The company has committed to making Catia, Solidworks, Simulia, Delmia, Enovia, 3dvia, Exalead and 3dswym available on Amazon's EC2 cloud platform.
The timing of the launch comes down to several factors, according to Jeff Ray, executive vice president in charge of geographic operations at Dassault. The area has matured, in terms of underlying platforms and business model, to a point where going to the cloud is a legitimate option in the engineering and product lifecycle sector, he said.
Customer demand has also started to grow and Dassault's users want more options in how they use the company's products.
"All of the things CEOs and CIOs are seeing as benefits with cloud service offerings are not lost on the engineering community, and they have been pressing us and asking us what we are going to do," said Ray.
Just like for other sectors, moving to the cloud gives users a preconfigured environment where they pay using a subscription model, don't have to make upfront investments in additional infrastructure or sign long-term volume commitments or shoulder administrative burdens. Those benefits seem to be very transportable to the engineering software community, Ray said.
However, take-up of cloud services may not happen as fast as in the traditional business community. Dassault's customers are a cautions bunch when it comes to adopting new technology.
"The engineering and design community always wait for technologies to be proven, and that is a good thing because we ride in the cars they design and fly in the planes they build," said Ray.
Customers who want to move applications to the cloud need a sound migration plan, and Dassault can help them with that, according to Ray.

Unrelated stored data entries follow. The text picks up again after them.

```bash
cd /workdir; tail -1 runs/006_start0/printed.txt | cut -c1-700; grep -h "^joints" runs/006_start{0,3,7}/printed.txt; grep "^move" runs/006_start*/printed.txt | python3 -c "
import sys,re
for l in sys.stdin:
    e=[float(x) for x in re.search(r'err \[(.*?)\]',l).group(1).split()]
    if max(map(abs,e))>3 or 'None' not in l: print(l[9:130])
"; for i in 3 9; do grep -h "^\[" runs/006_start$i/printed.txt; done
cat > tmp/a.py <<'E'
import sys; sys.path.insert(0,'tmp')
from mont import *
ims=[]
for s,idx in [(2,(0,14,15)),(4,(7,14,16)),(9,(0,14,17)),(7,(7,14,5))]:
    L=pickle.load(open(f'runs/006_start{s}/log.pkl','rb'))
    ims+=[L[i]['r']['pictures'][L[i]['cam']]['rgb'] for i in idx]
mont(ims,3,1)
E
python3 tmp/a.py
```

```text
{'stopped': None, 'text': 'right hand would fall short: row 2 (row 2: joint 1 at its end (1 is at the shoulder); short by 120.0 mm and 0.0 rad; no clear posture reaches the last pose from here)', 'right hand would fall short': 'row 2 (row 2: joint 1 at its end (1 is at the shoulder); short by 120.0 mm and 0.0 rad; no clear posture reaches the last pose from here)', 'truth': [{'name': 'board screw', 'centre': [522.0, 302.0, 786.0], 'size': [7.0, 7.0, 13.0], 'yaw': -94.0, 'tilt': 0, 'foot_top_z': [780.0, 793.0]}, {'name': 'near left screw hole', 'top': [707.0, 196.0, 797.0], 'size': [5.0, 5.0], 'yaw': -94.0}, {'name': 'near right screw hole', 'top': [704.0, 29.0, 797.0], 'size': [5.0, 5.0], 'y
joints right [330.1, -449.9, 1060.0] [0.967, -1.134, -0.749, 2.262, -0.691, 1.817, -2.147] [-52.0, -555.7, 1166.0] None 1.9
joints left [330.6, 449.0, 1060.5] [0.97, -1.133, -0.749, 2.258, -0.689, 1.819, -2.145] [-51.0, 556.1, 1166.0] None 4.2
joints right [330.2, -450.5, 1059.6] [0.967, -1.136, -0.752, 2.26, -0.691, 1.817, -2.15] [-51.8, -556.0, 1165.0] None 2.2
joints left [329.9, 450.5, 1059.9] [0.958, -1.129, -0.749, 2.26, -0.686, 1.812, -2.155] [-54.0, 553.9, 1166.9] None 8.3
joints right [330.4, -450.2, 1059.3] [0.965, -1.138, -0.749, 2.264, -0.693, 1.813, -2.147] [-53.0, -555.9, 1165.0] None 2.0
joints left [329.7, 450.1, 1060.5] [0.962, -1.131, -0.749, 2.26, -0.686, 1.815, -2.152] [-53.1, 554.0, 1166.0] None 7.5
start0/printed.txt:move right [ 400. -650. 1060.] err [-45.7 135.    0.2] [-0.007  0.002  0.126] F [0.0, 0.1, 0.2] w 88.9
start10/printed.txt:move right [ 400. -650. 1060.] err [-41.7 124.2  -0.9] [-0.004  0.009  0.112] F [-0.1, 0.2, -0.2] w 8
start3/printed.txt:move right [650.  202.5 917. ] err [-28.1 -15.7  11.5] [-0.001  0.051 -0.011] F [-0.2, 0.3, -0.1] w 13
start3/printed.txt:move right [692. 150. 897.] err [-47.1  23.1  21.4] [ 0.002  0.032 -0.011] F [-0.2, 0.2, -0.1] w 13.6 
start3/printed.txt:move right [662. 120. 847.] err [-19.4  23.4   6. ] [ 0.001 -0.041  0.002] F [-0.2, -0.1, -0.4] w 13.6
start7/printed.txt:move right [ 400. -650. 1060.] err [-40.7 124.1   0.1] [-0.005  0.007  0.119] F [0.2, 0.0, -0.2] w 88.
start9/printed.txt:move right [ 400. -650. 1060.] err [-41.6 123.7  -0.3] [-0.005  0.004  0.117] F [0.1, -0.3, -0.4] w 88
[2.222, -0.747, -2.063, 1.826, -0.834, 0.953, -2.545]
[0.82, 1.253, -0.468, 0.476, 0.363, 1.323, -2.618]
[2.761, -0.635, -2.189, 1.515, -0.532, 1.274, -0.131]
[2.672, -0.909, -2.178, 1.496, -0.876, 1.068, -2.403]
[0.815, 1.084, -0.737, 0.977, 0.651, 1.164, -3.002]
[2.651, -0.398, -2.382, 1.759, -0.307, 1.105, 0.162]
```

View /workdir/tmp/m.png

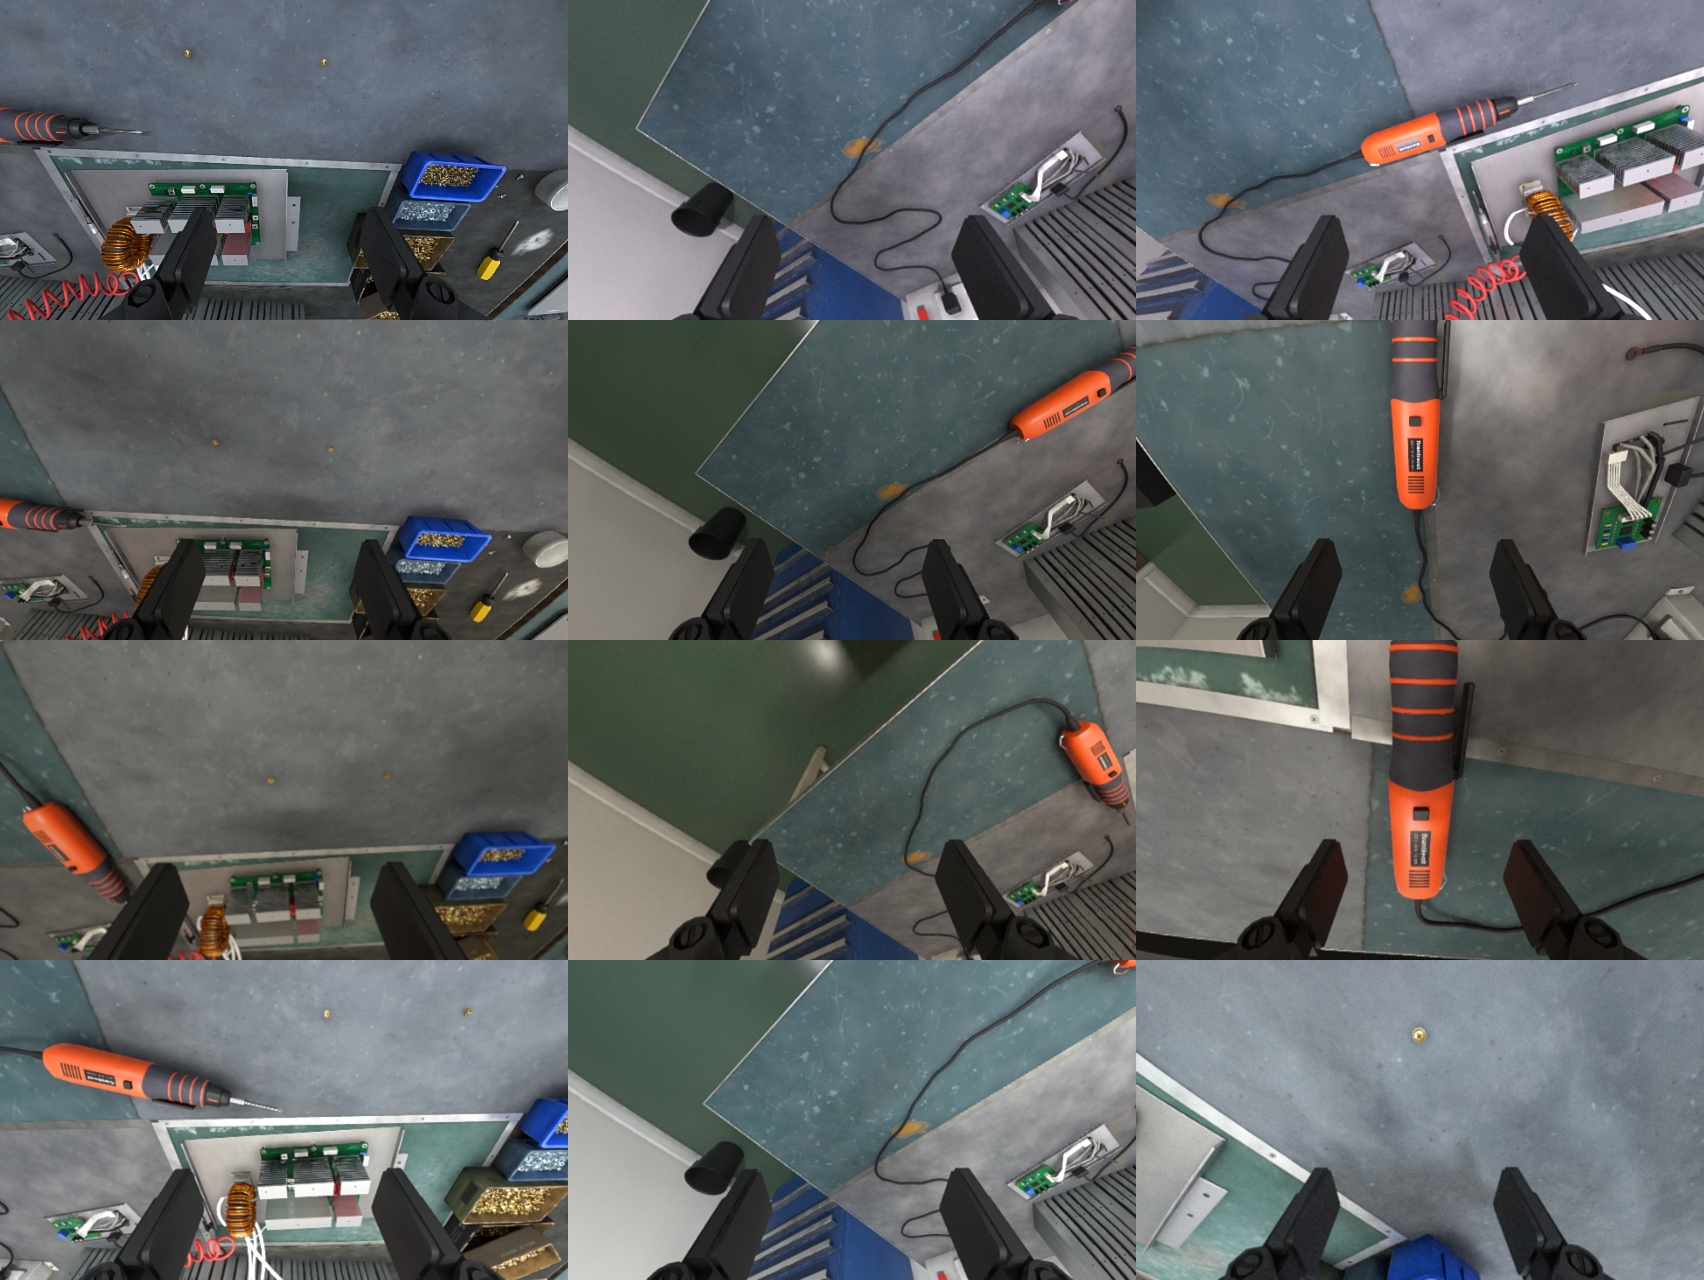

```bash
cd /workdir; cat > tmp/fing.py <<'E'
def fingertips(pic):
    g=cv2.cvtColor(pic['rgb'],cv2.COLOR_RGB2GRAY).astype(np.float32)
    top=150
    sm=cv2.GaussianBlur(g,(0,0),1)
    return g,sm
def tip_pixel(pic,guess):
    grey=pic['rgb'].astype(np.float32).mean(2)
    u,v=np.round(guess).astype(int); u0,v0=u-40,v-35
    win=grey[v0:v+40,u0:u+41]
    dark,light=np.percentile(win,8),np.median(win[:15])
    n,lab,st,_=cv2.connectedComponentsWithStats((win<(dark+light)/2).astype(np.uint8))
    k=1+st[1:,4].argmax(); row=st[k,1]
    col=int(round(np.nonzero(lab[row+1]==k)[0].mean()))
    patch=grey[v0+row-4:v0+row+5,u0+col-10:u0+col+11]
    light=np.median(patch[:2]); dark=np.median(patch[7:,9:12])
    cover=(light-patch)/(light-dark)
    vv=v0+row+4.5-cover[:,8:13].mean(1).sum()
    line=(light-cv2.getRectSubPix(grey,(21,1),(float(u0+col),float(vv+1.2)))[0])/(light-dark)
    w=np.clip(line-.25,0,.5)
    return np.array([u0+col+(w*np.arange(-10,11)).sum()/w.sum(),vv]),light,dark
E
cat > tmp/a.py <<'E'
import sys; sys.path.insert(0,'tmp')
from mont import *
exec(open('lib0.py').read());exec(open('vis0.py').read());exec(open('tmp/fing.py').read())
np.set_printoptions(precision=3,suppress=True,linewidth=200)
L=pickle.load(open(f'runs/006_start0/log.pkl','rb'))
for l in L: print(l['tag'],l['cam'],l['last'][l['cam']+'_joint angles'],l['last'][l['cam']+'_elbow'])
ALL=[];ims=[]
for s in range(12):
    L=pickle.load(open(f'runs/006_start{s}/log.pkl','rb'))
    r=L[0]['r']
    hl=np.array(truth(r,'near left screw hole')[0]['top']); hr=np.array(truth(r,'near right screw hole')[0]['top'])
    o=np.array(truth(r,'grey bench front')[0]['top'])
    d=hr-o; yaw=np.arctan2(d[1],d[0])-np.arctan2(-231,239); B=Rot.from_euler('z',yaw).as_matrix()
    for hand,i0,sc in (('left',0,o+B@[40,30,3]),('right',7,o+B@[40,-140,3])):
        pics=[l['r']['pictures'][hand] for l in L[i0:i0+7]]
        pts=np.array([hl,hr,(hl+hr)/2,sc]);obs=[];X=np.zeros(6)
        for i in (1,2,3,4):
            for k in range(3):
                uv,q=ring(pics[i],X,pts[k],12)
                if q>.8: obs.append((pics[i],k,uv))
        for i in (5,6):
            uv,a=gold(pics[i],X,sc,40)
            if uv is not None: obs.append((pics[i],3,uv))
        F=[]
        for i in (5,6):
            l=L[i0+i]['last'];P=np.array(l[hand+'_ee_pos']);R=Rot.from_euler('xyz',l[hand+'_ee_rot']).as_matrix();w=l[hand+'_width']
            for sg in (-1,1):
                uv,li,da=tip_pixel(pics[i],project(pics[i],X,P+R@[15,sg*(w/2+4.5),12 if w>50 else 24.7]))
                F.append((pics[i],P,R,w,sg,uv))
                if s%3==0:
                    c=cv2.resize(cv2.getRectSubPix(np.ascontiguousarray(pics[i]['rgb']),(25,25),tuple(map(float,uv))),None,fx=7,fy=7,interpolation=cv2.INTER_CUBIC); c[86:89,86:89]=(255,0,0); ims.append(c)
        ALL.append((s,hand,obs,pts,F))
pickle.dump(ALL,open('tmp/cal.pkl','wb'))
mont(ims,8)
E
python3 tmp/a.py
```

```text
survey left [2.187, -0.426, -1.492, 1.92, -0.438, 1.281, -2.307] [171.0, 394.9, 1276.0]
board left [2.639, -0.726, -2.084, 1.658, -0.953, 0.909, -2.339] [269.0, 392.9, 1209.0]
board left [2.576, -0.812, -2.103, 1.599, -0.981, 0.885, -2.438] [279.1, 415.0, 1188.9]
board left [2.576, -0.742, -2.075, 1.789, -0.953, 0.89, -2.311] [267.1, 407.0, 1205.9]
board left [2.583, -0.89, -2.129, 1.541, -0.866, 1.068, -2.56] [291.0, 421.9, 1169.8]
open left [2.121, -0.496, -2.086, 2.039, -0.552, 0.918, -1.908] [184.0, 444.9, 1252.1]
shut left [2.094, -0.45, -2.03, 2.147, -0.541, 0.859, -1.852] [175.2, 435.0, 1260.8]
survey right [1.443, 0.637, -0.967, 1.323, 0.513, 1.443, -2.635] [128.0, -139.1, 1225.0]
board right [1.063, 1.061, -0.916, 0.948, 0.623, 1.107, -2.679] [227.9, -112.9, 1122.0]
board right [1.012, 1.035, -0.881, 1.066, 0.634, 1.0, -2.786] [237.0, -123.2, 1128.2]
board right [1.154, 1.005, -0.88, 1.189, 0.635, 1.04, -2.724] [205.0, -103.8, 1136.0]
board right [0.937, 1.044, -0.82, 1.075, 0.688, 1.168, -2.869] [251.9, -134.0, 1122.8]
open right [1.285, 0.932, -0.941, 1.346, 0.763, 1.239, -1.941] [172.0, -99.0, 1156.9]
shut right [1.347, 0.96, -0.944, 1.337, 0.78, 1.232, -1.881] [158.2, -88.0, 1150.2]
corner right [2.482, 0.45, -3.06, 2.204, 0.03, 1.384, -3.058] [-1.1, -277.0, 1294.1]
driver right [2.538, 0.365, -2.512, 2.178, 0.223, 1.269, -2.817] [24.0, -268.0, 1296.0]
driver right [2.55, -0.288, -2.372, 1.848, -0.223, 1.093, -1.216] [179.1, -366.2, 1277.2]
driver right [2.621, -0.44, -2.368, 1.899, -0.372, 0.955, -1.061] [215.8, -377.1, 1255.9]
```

One of the product families Ray expects will be popular in its cloud iteration is 3dvia, which allows content created using computer-aided design tools Catia and Solidworks to be shared over the Internet. For example, a construction company can send a link to a website to a client where they then can see what the finished product will look like.
In the future, it will also be possible for users to move their resources among different cloud providers and infrastructures, both private and public. To make that vision a reality, Dassault has made a strategic investment in startup Outscale.
"I think, in the coming years, we are going to see more granular clouds, that are tuned for specific needs," said Ray.
Part of Dassault's cloud push is the 3dstore, which is its own app store. Here users will, for example, be able to buy the cloud-based n!Fuze, which is a lightweight data-sharing service for Solidworks customers, and n!Volve, which is a more advanced collaboration service for Catia version 6 users, according to Ray.
The store is not for cloud-based services only, but there will also be applications that run on desktops. The store is also open to partners and customers that want to sell their products, Ray said.
Computer-aided design and manufacturing applications need hardware with good performance to run well. Dassault is working to make the most out of Amazon's platform in order to handle even the heaviest computational workloads, such as structural and system simulations, the company said.
Amazon Web Services offers a number of different options for users that run more compute-intensive applications, including High-CPU instances, Cluster Compute Instances and Cluster GPU Instances, which allow applications to offload some of the work to a graphics processor.
"In a high-percentage of [user] cases, the latency is more than made up for by the speed and power of the cloud environment," said Ray.
Dassault's applications will also take advantage of Amazon's cloud-based storage services.
The company isn't saying what it will charge for running its software on Amazon's cloud. But users can expect to get one bill where they pay for both access to computing capacity on Amazon's cloud and licensing fees to Dassault.
"We want to make it easy," said Ray.